PropTech startup gets new chairman
University Cribs, a platform where students can find affordable housing, appointed seasoned entrepreneur David Murray-Hundley as its new chairman.
Murray-Hundley, who specialises in scaling firms, will help grow the firm. He’s already supported the likes of Borrow My Doggy, E Fundamentals, Crowdstacker and My Training Passport.
He met the company’s founders, Jack Jenkins, Daniel Jefferys and Christian Samuel, when they took part on Innovation Point’s Digital Dozen accelerator programme.
Jenkins said: “David sat on the judging panel when we initially pitched to be a part of the Digital Dozen accelerator.
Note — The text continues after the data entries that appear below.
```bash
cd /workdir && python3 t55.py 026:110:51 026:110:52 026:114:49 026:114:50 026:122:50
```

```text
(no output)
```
We were looking towards our next Seed funding round after a promising year, and I think he took a shine to us.
“We feel David’s appointment as chairman will help us deliver this for our shareholders. This move will become integral to our transition from a startup to a structured scaleup business.”
Murray-Hundley praised the company, saying: “Working with University Cribs on the Welsh accelerator, I’ve seen how the company has adapted to a challenging and constantly changing market.
“This funding round is a positive milestone on their journey, but there are some challenges ahead. I’m hoping I can use a few grey hairs to help them tackle those proactively.
Dutch FinTech to create 50 jobs
Dutch FinTech giant Backbase announced plans to create 50 new jobs in Cardiff after receiving investment from the Welsh Government.
Speaking in March, Economy Secretary Ken Skates said the company will be expanding its research and development facility in the Welsh capital. It already has offices in Europe, the US and Asia.
The company develops omni-channel banking software. It’s offering positions across areas such as software development, software testing and client support.
Chris Whitcombe, CTO of Backbase Wales, said: “The partnership with the Welsh Government was instrumental in bringing Backbase to Wales, not just in terms of making it easy but the relationships they have been able to introduce us to.
“The tremendous pool of talent in the fintech sector and the better work life balance available were also factors in our decision to invest in Wales.”
New school of technology opens
The Cardiff School of Technologies, which will recruit two thousand students by 2024, was formally launched at the Welsh Assembly last month
Based at Cardiff Metropolitan University, the institution is aimed at supporting the needs of the Welsh technology sector. It’ll offer courses in areas such as data science, cyber security, mobile computing, artificial intelligence and systems engineering.
Speaking to an audience of politicians, business partners and leaders, entrepreneurs, students and academics, Cardiff Met vice-chancellor Cara Aitchison said the school will accelerate the growth of Welsh tech.
“This new proposal has been developed following extensive research and consultation, and will have significant impact on the economy of the City and the wider Cardiff Capital Region,” she said.
“The proposed new school is focused on education, research, innovation and higher-level skills in digital media and smart technology, data science and informatics, and systems engineering and design technology.”